“老大,那有家新開業的餐廳,看規模還不小,要不要過去賺錢外快。”距離餐廳不遠的位置,一個胸部紋著老虎的黃毛混混向自己對著自己的大哥喇叭匯報道。
“確實不小,看樣子沒有幾十萬開不起來,是有錢的住,敲個幾萬塊小意思,走兄弟們,過去發財。”
看著遠處新開張的餐廳,門口那排成一長溜至少五六十個的花籃,還有窗戶外麵的幾個空調掛機,喇叭知道裏麵裝修肯定不錯。
至於生意,看來人來人往都快往成長龍的人群,就知道不差,可以說今天發財了。
一會敲的錢,花幾千塊請兄弟們吃頓好的,自己還能落上不少。
“老大,這條街好像是洪興太子的地盤,我們過去收保護費會不會衝突呀。”有小弟提醒道。
“操,太子厲害我喇叭也不是吃素的,我又不是收保護費,隻是看對方開張大吉,要幾萬塊紅包而已,太子還能過來砍我們。

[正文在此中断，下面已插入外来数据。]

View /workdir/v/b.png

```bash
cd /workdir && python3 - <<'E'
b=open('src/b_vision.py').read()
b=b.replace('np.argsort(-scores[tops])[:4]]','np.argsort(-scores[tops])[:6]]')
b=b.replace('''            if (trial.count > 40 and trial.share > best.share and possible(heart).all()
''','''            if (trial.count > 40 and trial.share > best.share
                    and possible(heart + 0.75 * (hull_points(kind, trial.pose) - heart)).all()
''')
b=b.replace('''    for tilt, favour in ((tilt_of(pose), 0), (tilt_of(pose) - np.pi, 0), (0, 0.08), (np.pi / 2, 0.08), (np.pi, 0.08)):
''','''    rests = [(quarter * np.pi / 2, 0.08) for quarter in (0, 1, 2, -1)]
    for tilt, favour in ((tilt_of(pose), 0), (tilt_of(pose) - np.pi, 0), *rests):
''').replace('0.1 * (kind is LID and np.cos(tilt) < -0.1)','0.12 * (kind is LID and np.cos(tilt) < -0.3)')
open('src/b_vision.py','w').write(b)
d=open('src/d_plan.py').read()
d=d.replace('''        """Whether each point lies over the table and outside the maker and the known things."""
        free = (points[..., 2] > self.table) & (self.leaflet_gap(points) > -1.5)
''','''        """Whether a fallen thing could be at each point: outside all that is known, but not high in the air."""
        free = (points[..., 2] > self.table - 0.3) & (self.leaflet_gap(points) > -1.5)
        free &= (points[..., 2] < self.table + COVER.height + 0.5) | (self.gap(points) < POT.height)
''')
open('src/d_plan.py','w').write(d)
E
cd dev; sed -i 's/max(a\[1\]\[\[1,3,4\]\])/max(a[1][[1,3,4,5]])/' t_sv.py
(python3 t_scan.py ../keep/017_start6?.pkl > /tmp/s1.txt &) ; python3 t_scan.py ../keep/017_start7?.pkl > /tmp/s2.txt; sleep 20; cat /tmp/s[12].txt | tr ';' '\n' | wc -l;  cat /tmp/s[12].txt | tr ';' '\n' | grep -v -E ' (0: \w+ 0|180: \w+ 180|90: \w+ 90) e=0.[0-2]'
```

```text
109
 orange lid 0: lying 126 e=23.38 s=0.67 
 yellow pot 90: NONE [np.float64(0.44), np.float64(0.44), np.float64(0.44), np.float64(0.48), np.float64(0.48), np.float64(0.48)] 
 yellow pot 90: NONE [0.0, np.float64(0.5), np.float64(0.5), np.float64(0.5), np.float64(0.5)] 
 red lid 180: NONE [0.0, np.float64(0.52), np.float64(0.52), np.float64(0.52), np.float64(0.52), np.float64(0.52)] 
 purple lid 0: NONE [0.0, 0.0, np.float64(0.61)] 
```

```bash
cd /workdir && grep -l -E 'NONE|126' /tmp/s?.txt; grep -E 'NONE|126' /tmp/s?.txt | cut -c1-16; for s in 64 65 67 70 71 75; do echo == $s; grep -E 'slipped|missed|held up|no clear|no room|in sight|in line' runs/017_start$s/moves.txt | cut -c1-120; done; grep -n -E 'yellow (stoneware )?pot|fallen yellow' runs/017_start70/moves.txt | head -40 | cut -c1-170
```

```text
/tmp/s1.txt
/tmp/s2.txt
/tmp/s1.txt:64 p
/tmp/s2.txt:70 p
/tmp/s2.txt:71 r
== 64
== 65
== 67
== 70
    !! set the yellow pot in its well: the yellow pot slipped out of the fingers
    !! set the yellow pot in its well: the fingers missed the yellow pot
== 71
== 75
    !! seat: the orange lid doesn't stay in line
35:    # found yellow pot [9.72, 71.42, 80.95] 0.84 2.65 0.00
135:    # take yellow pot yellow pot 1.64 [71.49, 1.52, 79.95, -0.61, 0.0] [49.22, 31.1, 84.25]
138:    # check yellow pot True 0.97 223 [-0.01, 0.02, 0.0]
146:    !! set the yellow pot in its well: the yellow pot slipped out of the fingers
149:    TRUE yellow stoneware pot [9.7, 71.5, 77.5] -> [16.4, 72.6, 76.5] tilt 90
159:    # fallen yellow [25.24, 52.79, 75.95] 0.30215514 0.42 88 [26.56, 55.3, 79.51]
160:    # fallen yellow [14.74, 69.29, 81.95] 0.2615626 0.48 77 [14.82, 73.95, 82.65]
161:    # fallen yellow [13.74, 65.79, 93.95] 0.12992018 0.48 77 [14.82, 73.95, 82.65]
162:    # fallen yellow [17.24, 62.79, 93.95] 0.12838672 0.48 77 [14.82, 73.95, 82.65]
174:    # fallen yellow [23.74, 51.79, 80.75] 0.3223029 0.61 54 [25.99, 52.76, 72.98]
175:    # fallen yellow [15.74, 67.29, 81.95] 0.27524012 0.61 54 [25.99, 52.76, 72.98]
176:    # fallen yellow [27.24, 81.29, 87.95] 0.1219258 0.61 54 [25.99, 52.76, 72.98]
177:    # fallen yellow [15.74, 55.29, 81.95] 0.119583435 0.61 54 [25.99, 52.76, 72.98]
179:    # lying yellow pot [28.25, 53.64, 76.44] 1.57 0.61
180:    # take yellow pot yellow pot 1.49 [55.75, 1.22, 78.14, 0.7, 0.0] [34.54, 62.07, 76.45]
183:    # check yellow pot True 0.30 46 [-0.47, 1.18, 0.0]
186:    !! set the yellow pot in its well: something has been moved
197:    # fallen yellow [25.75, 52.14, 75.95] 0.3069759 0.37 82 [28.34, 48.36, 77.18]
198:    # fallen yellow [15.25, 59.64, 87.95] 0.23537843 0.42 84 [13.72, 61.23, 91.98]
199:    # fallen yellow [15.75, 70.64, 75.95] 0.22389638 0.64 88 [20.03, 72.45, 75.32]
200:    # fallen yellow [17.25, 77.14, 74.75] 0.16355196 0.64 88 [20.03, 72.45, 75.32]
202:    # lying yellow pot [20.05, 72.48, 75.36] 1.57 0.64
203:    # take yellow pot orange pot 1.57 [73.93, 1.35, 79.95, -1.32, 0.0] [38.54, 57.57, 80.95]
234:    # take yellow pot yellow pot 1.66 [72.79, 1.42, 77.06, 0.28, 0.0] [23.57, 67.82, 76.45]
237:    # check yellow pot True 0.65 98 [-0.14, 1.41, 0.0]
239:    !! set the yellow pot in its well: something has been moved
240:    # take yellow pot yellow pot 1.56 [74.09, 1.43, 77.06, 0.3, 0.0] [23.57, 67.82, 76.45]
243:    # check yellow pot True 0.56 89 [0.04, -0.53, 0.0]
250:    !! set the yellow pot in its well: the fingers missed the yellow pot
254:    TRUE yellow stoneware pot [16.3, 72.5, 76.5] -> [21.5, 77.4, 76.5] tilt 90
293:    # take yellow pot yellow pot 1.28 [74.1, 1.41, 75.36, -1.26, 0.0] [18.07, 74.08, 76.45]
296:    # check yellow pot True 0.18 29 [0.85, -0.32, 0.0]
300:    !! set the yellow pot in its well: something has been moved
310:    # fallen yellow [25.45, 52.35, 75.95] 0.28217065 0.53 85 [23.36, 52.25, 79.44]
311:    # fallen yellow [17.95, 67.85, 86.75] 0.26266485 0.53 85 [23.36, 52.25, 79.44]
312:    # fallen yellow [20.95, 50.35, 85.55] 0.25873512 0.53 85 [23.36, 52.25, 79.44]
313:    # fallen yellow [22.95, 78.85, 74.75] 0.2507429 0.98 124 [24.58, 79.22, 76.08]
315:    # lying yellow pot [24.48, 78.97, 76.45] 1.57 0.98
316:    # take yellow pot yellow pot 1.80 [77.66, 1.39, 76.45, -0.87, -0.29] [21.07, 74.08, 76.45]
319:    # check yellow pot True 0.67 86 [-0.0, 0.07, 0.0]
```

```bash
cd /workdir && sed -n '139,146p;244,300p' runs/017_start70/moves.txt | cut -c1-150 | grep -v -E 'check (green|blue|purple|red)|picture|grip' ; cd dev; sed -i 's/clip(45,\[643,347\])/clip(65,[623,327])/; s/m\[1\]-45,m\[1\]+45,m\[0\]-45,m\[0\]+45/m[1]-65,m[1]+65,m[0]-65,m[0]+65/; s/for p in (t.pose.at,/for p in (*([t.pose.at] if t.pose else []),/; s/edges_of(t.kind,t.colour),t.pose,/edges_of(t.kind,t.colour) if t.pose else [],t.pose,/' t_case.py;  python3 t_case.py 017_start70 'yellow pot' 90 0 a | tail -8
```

”
喇叭搖頭擺尾,還是囂張的吐了口吐沫,說道:“即使太子過來我也不怕,他洪興厲害我們社團就小了。
再說了,這年頭哥們義氣都靠不住,錢才是最關鍵的,不願意去的在這呆著,願意的跟我跟我進去吃香的喝辣的。”
“老大說的對,我們挺你。”小弟們恭維道。
“華弟,收錢的事就交給你了,做的好我分你雙份,做的不好,大刑伺候。”看著一長得和華哥有七成像,叫華弟的小混混,喇叭道。
“老大,你放心,包在我身上。”華弟拍著胸口,表示這點小事沒問題。
“小芳,這麽多年沒回去,那些街坊鄰居都怎麽樣了,還住在原處嗎?”餐廳裏二樓,雷衛東正在和朱婉芳閑談。
“有些人還在,有些已經不在了,張嬸是去年走的,癌症,在醫院住了半個月也不見好,就回家等死,睡夢中走的。